Transitional jobs (TJ) programs are the most common example of this approach and have been found to increase employment in the short term. But more must be done to improve longer-term employment outcomes for those with serious barriers to employment. Studies show that several TJ programs for former prisoners and welfare recipients generate very large increases in employment initially — due to the subsidized jobs themselves — suggesting that the programs have succeeded in employing many people who would not otherwise have worked. However, the TJ programs tested thus far have generally not improved long-term employment outcomes. Two possible explanations are that TJ programs fail to make participants more attractive to employers because transitional work is not perceived as valuable or hard skill-building — or that the programs have lacked strong job development components, which would more directly connect individuals to employers.
Some of the TJ programs have produced other positive effects. The Transitional Work Corporation (TWC), a TJ program that targeted welfare recipients, reduced welfare receipt and welfare payments. Another program that targets former prisoners, the Center for Employment Opportunities (CEO), generated decreases in recidivism through three years, a rare achievement resulting in as much as $8,300 in savings to taxpayers for each program participant. However, four other TJ programs that targeted recently released prisoners did not consistently reduce recidivism — even during the early period when there was a large impact on employment.
Older subsidized employment models that provided wage subsidies to private employers have been successful at improving employment and earnings outcomes for welfare recipients and other groups, but these programs were small and selective. It will be important to see whether the next generation of subsidized employment models that provide on-the-job training or place participants directly into subsidized jobs with private firms can produce better outcomes.
These findings suggest that providing transitional jobs can provide short-term income support to individuals with serious barriers to employment or to broader groups during poor economic times, but it does not guarantee improvements in long-term employment or other outcomes. Thus, it is important to test enhanced models of subsidized jobs that include partnerships with private employers, the use of incentives for participants and employers, additional training in hard skills to better prepare people for unsubsidized jobs, and other supports designed to address the specific needs of the population being served.
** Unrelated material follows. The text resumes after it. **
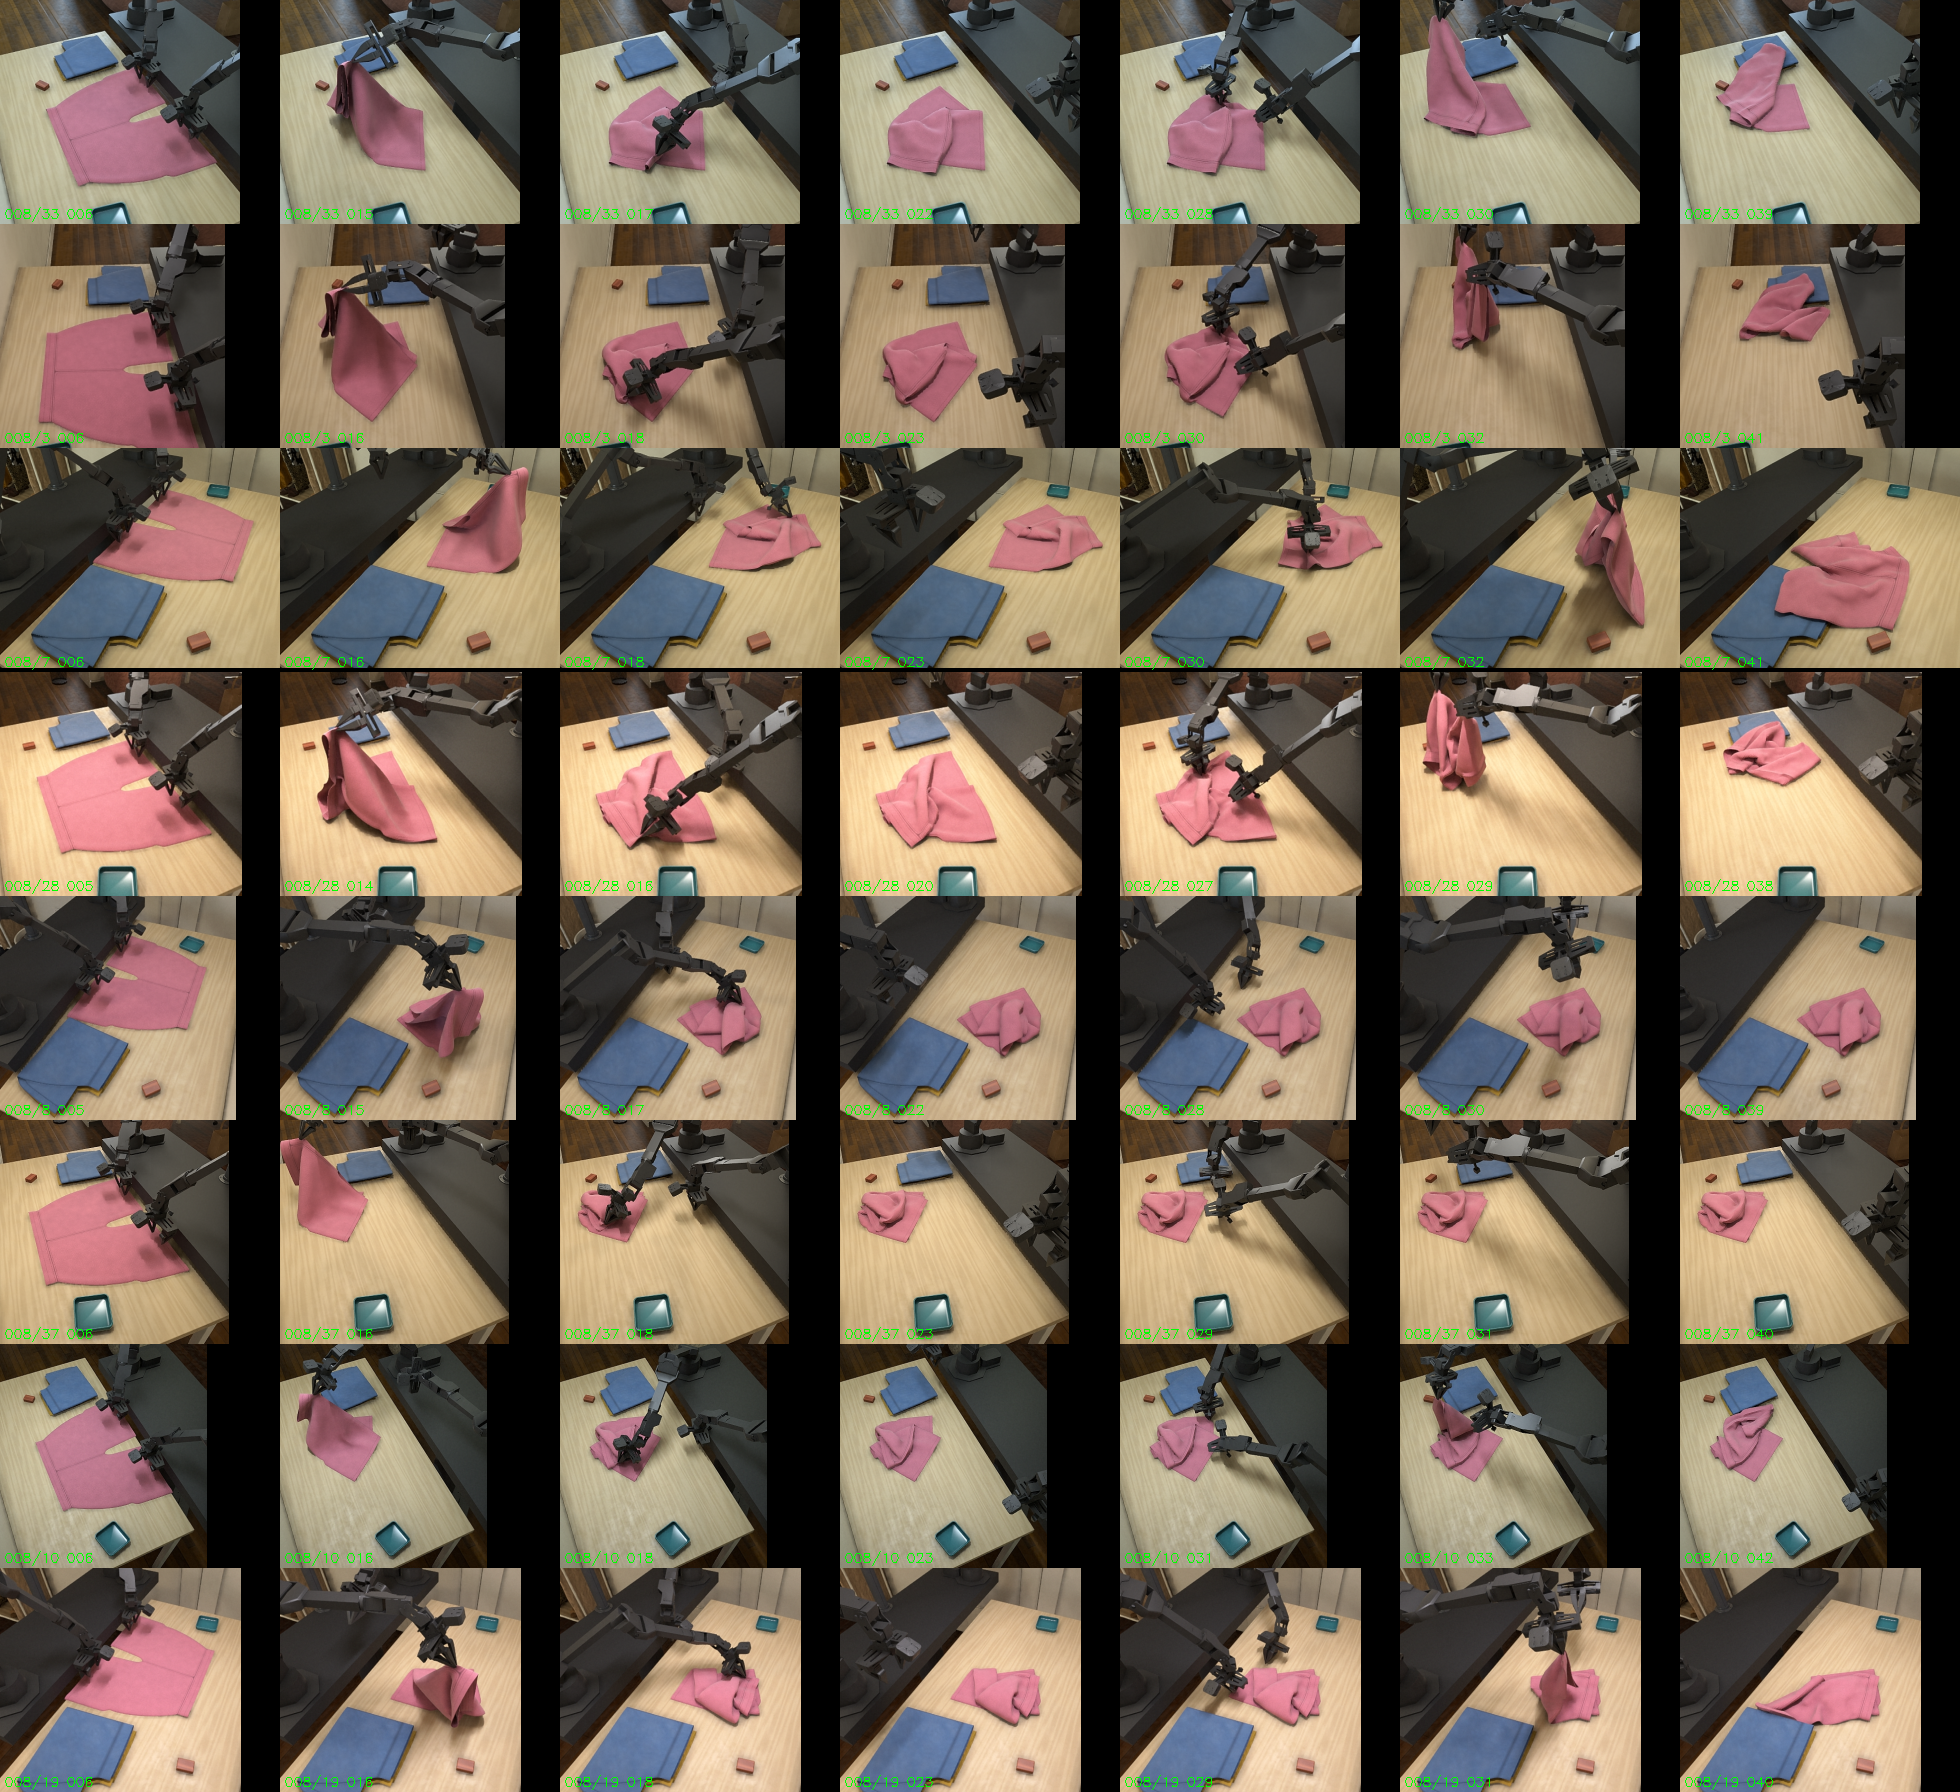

Two major, multisite projects run by MDRC — the Department of Labor’s Enhanced Transitional Jobs Demonstration and the Department of Health and Human Services’ Subsidized and Transitional Employment Demonstration — are currently testing the next generation of subsidized employment models, which are distinctly different from older TJ programs. These programs aim to increase the long-term employment of a variety of hard-to-employ populations, including welfare recipients, former prisoners, and low-income noncustodial parents. They also have additional goals specific to the target population, such as reducing welfare receipt, reducing recidivism, and increasing child support payments.
Larger-scale counter-cyclical initiatives may be needed as well, particularly for certain groups that have been most dramatically affected by the Great Recession and the slow recovery — for example, non-college-bound youth, whose employment rates have seen a marked decline in the last decade. Without early work experience — an important form of human capital formation — their future lifetime earnings could be severely affected.